On February 3, 2012, appellant and M.M. picked up the children from the placement

residence “unexpectedly” and “without any clothing or supplies.” The Department was

unable to locate the children and petitioned the court for temporary managing

conservatorship.      The Department cited appellant’s “ongoing methamphetamine use

and untreated mental illness with vulnerable children in her care” as grounds for

removal. The trial court granted the Department’s petition.

       The trial court held an adversary hearing on February 15, 2012. J.S., the father

of J.E.S., was contacted by phone to inform him of the adversary hearing, but he did not

appear.     The trial court issued a temporary order confirming the Department’s

conservatorship.       The temporary order required appellant to comply with “each

requirement of the Department’s original, or any amended, service plan.” Appellant

signed the service plans promising to refrain from using illegal drugs and acknowledging

that if she failed to comply with the plans’ requirements, she would not regain custody of

her children, and could permanently lose custody.

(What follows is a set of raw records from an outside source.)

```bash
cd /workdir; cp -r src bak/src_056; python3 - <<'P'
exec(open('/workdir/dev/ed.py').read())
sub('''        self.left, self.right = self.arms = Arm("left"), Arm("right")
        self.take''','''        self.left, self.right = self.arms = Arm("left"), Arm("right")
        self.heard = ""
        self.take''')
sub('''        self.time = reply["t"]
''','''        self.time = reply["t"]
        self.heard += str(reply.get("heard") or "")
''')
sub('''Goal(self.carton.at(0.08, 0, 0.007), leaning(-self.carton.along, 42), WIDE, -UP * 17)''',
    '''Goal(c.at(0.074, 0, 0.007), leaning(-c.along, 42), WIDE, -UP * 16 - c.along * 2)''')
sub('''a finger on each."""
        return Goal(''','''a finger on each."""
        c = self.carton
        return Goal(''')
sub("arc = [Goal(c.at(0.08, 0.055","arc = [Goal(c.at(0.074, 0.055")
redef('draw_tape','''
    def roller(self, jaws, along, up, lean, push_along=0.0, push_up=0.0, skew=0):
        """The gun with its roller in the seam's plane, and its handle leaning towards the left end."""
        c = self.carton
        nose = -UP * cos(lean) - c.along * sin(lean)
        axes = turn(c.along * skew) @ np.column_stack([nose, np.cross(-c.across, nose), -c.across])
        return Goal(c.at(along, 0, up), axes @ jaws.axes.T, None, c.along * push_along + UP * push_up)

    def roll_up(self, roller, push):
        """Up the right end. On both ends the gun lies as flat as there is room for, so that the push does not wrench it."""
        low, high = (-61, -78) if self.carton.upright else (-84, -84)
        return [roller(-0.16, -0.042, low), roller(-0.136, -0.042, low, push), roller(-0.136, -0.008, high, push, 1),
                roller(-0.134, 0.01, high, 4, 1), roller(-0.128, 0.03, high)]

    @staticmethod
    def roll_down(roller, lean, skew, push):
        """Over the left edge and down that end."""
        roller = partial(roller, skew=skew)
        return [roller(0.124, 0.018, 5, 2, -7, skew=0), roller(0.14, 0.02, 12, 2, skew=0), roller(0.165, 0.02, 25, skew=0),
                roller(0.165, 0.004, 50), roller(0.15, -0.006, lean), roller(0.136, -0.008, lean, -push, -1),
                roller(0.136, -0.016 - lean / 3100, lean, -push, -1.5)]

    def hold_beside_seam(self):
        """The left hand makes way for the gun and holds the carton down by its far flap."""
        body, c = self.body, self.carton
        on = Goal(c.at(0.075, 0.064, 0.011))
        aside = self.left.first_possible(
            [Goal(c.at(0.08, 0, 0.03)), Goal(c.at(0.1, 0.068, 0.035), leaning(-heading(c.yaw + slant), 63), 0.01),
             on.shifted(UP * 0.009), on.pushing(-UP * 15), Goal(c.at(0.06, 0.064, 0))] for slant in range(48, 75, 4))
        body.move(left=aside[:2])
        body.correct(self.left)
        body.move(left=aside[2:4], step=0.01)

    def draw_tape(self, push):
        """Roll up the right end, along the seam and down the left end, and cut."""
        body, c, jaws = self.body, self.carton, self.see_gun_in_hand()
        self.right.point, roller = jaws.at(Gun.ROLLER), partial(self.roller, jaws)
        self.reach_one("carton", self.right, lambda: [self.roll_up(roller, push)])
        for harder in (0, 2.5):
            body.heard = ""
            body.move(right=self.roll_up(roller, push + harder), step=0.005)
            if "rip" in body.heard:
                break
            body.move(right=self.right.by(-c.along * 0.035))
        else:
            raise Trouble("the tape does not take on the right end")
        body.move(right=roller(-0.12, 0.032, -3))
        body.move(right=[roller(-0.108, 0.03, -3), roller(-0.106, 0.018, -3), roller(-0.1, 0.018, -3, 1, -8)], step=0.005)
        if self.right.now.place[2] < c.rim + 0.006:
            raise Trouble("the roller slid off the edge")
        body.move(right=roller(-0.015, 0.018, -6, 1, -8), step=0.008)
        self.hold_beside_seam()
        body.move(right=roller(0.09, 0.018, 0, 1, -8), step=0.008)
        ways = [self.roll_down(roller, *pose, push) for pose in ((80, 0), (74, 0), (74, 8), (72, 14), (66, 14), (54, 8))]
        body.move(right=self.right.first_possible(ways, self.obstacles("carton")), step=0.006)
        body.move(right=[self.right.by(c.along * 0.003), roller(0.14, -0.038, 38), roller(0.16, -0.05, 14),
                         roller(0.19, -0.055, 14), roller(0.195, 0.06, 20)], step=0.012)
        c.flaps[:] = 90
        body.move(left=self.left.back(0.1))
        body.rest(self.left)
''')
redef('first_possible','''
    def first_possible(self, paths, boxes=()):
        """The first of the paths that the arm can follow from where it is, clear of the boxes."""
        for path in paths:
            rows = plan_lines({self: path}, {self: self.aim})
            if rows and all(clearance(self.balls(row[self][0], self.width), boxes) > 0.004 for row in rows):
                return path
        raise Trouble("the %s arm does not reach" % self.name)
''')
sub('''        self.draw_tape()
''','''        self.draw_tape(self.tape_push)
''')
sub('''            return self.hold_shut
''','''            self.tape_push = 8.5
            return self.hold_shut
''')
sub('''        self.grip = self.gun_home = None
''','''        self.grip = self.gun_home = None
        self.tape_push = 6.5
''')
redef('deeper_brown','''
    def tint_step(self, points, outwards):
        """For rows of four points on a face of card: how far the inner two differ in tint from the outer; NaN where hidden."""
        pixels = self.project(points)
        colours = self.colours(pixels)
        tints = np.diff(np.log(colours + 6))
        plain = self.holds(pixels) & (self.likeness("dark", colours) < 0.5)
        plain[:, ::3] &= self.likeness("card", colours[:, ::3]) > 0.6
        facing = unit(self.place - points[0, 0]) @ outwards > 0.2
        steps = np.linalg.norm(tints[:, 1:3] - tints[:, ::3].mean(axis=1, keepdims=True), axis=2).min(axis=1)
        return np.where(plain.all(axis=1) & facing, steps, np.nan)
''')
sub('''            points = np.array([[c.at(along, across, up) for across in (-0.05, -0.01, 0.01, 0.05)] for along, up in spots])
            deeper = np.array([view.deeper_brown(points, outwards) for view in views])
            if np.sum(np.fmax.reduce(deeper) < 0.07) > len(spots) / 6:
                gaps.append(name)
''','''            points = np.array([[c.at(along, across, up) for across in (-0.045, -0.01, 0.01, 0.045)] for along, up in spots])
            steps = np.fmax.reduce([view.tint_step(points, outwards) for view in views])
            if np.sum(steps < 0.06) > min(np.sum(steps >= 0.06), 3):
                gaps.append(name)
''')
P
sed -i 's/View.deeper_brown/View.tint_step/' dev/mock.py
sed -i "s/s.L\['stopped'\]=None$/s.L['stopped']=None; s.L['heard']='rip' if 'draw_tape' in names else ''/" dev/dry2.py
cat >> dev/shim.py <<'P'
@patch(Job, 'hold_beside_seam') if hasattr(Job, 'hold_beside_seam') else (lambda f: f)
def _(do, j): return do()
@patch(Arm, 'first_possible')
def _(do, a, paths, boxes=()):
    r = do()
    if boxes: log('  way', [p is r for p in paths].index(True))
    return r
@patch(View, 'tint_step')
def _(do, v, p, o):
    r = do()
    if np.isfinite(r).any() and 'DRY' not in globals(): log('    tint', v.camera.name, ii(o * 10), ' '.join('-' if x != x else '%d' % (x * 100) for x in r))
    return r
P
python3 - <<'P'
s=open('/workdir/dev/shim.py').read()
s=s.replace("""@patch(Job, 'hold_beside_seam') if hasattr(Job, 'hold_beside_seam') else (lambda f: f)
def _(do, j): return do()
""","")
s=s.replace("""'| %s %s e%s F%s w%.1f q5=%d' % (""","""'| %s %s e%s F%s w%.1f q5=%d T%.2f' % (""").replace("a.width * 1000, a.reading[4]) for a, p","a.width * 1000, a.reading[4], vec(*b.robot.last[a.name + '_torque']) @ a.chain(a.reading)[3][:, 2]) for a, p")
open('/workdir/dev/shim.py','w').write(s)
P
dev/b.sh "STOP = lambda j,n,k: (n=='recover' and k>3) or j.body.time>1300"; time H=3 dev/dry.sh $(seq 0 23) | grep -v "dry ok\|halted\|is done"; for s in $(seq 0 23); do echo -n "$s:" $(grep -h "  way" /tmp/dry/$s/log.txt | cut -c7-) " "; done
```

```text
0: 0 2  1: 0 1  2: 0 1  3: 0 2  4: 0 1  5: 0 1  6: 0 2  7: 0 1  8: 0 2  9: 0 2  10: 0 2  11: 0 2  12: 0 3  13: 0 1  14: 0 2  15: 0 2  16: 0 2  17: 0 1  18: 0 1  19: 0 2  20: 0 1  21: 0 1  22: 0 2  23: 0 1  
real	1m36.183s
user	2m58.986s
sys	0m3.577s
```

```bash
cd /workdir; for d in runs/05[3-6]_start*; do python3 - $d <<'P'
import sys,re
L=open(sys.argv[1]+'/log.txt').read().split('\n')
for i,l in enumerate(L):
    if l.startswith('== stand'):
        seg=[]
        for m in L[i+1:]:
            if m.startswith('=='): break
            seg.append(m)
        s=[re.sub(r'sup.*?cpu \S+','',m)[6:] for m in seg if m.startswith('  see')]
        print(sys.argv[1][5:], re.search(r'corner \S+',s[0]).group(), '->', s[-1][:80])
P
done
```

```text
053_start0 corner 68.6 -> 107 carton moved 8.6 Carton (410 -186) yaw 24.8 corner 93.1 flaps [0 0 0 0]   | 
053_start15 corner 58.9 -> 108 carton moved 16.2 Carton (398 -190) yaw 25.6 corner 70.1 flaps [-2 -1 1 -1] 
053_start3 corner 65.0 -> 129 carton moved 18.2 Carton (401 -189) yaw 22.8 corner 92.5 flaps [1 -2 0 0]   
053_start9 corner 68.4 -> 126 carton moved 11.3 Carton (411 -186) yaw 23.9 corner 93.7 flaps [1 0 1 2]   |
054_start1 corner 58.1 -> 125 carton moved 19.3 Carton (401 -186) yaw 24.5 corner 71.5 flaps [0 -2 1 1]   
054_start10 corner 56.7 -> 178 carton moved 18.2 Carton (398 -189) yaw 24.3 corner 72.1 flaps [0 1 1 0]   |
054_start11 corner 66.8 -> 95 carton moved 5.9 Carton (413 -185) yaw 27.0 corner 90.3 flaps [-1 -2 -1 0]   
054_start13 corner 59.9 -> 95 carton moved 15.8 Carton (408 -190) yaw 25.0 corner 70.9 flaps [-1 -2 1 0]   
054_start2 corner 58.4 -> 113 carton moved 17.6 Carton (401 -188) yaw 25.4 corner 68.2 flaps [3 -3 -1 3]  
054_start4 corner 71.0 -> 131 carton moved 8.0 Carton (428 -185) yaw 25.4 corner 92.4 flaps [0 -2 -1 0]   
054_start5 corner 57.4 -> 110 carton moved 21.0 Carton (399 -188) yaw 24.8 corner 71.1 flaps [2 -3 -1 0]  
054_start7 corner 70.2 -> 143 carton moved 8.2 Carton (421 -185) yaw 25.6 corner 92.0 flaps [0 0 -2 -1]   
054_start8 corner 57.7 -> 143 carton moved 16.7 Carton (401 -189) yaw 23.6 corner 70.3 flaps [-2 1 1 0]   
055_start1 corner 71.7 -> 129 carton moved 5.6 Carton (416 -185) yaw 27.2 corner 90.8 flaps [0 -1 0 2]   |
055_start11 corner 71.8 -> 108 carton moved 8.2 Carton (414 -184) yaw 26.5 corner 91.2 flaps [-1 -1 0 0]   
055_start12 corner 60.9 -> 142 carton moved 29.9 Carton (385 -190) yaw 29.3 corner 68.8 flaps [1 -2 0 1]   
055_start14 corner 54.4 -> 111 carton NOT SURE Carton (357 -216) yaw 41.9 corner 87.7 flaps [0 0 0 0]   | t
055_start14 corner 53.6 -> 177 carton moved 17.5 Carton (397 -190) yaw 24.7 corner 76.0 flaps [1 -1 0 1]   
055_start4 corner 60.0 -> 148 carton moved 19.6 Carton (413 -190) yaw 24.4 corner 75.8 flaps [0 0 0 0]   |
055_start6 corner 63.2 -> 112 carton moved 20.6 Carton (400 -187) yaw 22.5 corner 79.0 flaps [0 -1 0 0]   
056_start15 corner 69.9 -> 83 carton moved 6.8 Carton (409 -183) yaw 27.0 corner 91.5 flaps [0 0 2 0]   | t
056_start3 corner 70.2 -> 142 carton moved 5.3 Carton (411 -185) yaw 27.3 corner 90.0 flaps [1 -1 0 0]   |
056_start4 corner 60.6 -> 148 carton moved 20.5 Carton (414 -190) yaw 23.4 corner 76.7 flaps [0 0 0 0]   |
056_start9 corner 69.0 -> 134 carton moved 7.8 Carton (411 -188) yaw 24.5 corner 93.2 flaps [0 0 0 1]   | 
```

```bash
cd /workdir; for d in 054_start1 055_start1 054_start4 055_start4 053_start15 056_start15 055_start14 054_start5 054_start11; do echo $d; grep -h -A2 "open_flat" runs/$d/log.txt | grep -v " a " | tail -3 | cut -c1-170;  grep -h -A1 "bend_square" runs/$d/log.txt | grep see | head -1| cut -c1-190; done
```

       Following a status hearing held on March 28, 2012, the Department could not

contact appellant for a period of approximately three months despite multiple attempts.

Once the Department resumed contact with appellant, they learned that she had moved

from Three Rivers, Texas to Beeville, Texas without notifying the Department in order to

“start a new lifestyle.” The Department later learned that for part of that time appellant

had checked herself into the Rainbow House in Corpus Christi and later moved to the

Women’s Shelter, stating that she did not want to return to her house because of the


       4
         There is no information in the record about the persons who agreed to care for the children or
whether the placement family was composed of relatives.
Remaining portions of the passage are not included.